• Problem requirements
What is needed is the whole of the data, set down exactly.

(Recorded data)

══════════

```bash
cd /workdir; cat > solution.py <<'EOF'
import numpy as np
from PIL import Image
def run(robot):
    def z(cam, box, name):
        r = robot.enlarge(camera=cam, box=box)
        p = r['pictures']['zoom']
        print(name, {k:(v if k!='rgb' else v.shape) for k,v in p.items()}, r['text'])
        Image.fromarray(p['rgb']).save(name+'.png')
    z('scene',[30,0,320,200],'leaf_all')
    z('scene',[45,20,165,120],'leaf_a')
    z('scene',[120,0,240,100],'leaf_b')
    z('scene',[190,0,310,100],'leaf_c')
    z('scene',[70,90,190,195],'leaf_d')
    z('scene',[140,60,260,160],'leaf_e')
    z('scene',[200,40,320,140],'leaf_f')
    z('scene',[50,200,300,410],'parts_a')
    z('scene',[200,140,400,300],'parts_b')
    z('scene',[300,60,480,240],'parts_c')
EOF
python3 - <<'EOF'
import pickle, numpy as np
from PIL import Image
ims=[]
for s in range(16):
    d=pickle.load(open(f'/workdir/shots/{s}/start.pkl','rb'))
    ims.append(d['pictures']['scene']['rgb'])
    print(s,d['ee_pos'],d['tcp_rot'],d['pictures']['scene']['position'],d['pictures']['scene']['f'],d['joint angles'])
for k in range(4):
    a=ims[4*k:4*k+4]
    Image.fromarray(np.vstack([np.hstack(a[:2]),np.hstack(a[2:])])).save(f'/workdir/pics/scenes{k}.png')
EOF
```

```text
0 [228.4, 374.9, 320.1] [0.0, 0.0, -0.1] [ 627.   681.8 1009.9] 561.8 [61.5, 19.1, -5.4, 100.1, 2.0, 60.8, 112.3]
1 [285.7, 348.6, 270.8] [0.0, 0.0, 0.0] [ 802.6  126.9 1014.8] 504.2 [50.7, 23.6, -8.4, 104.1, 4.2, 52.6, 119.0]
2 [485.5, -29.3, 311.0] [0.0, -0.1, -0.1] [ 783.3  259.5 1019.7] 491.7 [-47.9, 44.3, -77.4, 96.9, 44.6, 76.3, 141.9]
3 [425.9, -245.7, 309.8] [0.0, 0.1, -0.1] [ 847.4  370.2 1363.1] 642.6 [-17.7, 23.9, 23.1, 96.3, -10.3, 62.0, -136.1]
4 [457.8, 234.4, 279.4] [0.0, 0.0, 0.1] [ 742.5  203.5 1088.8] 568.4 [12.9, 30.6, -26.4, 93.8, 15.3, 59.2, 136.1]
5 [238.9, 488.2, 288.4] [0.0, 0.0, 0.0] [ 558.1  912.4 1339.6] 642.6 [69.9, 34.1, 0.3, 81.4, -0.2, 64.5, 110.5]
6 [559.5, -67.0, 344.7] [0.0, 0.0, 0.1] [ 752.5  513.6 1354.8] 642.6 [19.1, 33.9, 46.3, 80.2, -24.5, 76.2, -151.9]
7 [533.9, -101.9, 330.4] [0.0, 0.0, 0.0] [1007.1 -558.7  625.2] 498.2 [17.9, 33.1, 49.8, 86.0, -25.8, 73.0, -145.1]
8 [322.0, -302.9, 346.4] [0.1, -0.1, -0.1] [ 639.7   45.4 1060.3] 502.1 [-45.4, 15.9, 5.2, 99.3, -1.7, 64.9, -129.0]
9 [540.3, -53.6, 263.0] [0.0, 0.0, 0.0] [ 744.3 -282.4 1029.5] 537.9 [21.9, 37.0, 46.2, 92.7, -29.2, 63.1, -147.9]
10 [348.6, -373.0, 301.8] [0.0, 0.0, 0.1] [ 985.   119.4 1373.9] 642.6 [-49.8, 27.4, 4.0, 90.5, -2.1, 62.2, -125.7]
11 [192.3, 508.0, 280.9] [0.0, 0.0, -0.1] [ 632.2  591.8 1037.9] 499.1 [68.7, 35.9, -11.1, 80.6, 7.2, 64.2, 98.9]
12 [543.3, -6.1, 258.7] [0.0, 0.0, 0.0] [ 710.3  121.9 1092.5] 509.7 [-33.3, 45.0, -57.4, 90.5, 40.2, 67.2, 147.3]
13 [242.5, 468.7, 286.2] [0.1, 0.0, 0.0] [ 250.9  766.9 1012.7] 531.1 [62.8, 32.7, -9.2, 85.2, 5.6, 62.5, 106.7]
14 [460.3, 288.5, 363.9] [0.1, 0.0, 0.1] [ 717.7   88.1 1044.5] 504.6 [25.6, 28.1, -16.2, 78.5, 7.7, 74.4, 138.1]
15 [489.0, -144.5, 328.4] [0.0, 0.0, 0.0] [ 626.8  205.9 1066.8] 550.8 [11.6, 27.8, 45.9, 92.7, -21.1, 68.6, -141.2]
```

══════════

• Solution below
```bash
cd /workdir; cat > solution.py <<'EOF'
import numpy as np
from PIL import Image
def run(robot):
    def z(cam, box, name):
        r = robot.enlarge(camera=cam, box=box)
        p = r['pictures']['zoom']
        print(name, {k:(v if k!='rgb' else v.shape) for k,v in p.items()}, r['text'])
        Image.fromarray(p['rgb']).save(name+'.png')
    z('scene',[30,0,320,200],'leaf_all')
    z('scene',[45,20,165,120],'leaf_a')
    z('scene',[120,0,240,100],'leaf_b')
    z('scene',[190,0,310,100],'leaf_c')
    z('scene',[70,90,190,195],'leaf_d')
    z('scene',[140,60,260,160],'leaf_e')
    z('scene',[200,40,320,140],'leaf_f')
    z('scene',[50,200,300,410],'parts_a')
    z('scene',[200,140,400,300],'parts_b')
    z('scene',[300,60,480,240],'parts_c')
EOF
python3 - <<'EOF'
import pickle, numpy as np
from PIL import Image
ims=[]
for s in range(16):
    d=pickle.load(open(f'/workdir/shots/{s}/start.pkl','rb'))
    ims.append(d['pictures']['scene']['rgb'])
    print(s,d['ee_pos'],d['tcp_rot'],d['pictures']['scene']['position'],d['pictures']['scene']['f'],d['joint angles'])
for k in range(4):
    a=ims[4*k:4*k+4]
    Image.fromarray(np.vstack([np.hstack(a[:2]),np.hstack(a[2:])])).save(f'/workdir/pics/scenes{k}.png')
EOF
```

```text
0 [228.4, 374.9, 320.1] [0.0, 0.0, -0.1] [ 627.   681.8 1009.9] 561.8 [61.5, 19.1, -5.4, 100.1, 2.0, 60.8, 112.3]
1 [285.7, 348.6, 270.8] [0.0, 0.0, 0.0] [ 802.6  126.9 1014.8] 504.2 [50.7, 23.6, -8.4, 104.1, 4.2, 52.6, 119.0]
2 [485.5, -29.3, 311.0] [0.0, -0.1, -0.1] [ 783.3  259.5 1019.7] 491.7 [-47.9, 44.3, -77.4, 96.9, 44.6, 76.3, 141.9]
3 [425.9, -245.7, 309.8] [0.0, 0.1, -0.1] [ 847.4  370.2 1363.1] 642.6 [-17.7, 23.9, 23.1, 96.3, -10.3, 62.0, -136.1]
4 [457.8, 234.4, 279.4] [0.0, 0.0, 0.1] [ 742.5  203.5 1088.8] 568.4 [12.9, 30.6, -26.4, 93.8, 15.3, 59.2, 136.1]
5 [238.9, 488.2, 288.4] [0.0, 0.0, 0.0] [ 558.1  912.4 1339.6] 642.6 [69.9, 34.1, 0.3, 81.4, -0.2, 64.5, 110.5]
6 [559.5, -67.0, 344.7] [0.0, 0.0, 0.1] [ 752.5  513.6 1354.8] 642.6 [19.1, 33.9, 46.3, 80.2, -24.5, 76.2, -151.9]
7 [533.9, -101.9, 330.4] [0.0, 0.0, 0.0] [1007.1 -558.7  625.2] 498.2 [17.9, 33.1, 49.8, 86.0, -25.8, 73.0, -145.1]
8 [322.0, -302.9, 346.4] [0.1, -0.1, -0.1] [ 639.7   45.4 1060.3] 502.1 [-45.4, 15.9, 5.2, 99.3, -1.7, 64.9, -129.0]
9 [540.3, -53.6, 263.0] [0.0, 0.0, 0.0] [ 744.3 -282.4 1029.5] 537.9 [21.9, 37.0, 46.2, 92.7, -29.2, 63.1, -147.9]
10 [348.6, -373.0, 301.8] [0.0, 0.0, 0.1] [ 985.   119.4 1373.9] 642.6 [-49.8, 27.4, 4.0, 90.5, -2.1, 62.2, -125.7]
11 [192.3, 508.0, 280.9] [0.0, 0.0, -0.1] [ 632.2  591.8 1037.9] 499.1 [68.7, 35.9, -11.1, 80.6, 7.2, 64.2, 98.9]
12 [543.3, -6.1, 258.7] [0.0, 0.0, 0.0] [ 710.3  121.9 1092.5] 509.7 [-33.3, 45.0, -57.4, 90.5, 40.2, 67.2, 147.3]
13 [242.5, 468.7, 286.2] [0.1, 0.0, 0.0] [ 250.9  766.9 1012.7] 531.1 [62.8, 32.7, -9.2, 85.2, 5.6, 62.5, 106.7]
14 [460.3, 288.5, 363.9] [0.1, 0.0, 0.1] [ 717.7   88.1 1044.5] 504.6 [25.6, 28.1, -16.2, 78.5, 7.7, 74.4, 138.1]
15 [489.0, -144.5, 328.4] [0.0, 0.0, 0.0] [ 626.8  205.9 1066.8] 550.8 [11.6, 27.8, 45.9, 92.7, -21.1, 68.6, -141.2]
```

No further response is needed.